The UK government has launched a ‘Mental Health Mission’ with an investment of £42.7 million to accelerate research into mental health conditions, including those affecting children. The aim is to develop innovative treatments, improve diagnosis accuracy and speed, and utilize technology to free up time for clinicians.
The NHS reports that one in four adults and one in ten children experience mental illness, highlighting the importance of research in this area. By bolstering mental health research, millions of people across the country could potentially benefit.
The Mental Health Mission’s psychosis theme has received over £4 million in funding from the Office for Life Sciences. Dr. Sarah Sullivan from the University of Bristol, alongside Dr. Paola Fusar Poli from King’s College London, will co-lead the psychosis prediction workstream.
The National Institute for Health and Care Research (NIHR) Mental Health Translational Research Collaboration, a network of leading investigators specializing in mental health research, will deliver the mission across the UK.
Last year, the government announced healthcare research priorities, including this mission, as part of its Life Sciences Vision. The mission adopts a vaccine task force approach to tackle major public health challenges. The government aims to leverage research expertise, streamline processes, strengthen partnerships, and support new healthcare challenges.
Dr. Sarah Sullivan, a Senior Research Fellow from Bristol Medical School‘s Centre for Academic Mental Health, expressed excitement about the endeavor. The funding will enhance psychosis research capacity and improve services for individuals with psychosis, one of the most debilitating and costly mental illnesses.
The funding aligns with the Prime Minister’s priorities, emphasizing patient-centered care and promoting innovation within the NHS.
Health and Social Care Secretary Steve Barclay highlighted the significance of mental health, revealing that one in four adults in England is affected by it. He stated that the mission aims to enhance services and treatments for millions of patients. The government is collaborating with the NHS, industry experts, and healthcare professionals to fund cutting-edge research, including the development of apps and other technology to monitor patients remotely.
The funding will be utilized in various ways. It will support research to improve the treatment and care of individuals with mental illness, focusing on under-researched areas like early psychosis and mood disorders. Research on children and young people’s mental health will also be prioritized.
Furthermore, there will be an emphasis on using data and digital technologies to enable precise prevention and treatment targeting. Technology can be leveraged to monitor patients at home, freeing up clinician time and reducing waiting lists.
Two pilot sites in Birmingham and Liverpool, in collaboration with industry partners, will conduct research and stimulate investment. These sites will develop novel approaches that can be implemented in other locations.

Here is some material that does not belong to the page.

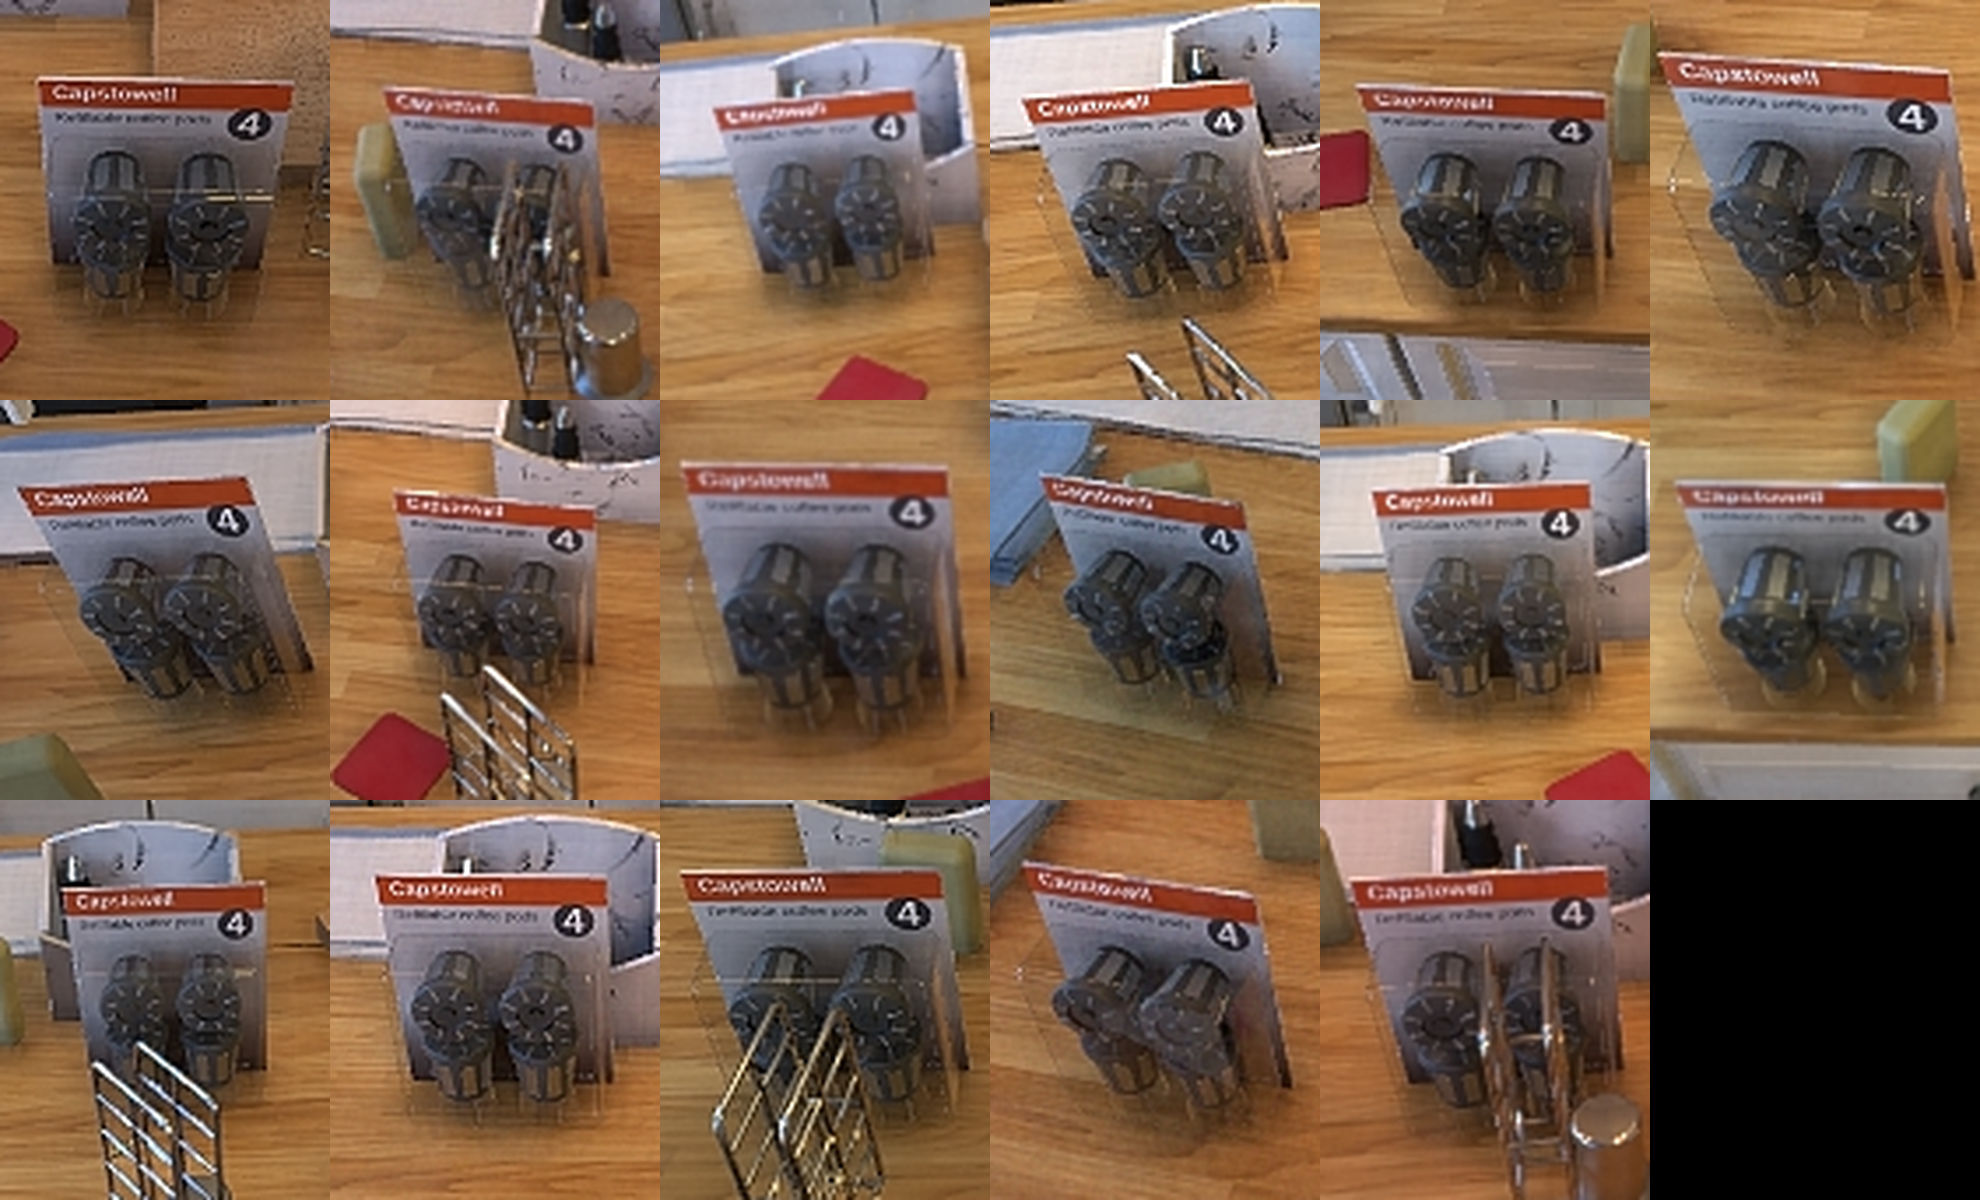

Additionally, the mission aims to eliminate barriers for industry in delivering groundbreaking treatments for mental health conditions faster.
CEO of NIHR and Chief Scientific Advisor Professor Lucy Chappel believes that the investment in the Mental Health Mission will facilitate the development of innovative therapies and technologies that could significantly improve people’s lives. For example, this could include wellbeing apps, games, and services for early diagnosis of child mental health problems.
Professor Husseini Manji from the University of Oxford and Professor Kathryn Abel from the University of Manchester will co-chair the Mental Health Mission. They emphasize the mission’s collaborative nature involving the public sector, patients, and industry partners. By harnessing the size, scope, and data resources of the NHS and NIHR, the mission hopes to transform mental health research and treatment. It aspires for the UK to be a leading location for impactful mental health research and aims to provide access to the best and newest treatments.
The Mental Health Mission will create a revolutionary force in mental health research, fostering collaboration between various stakeholders. This collaborative effort is expected to make a tangible difference in the lives of patients in the UK and worldwide.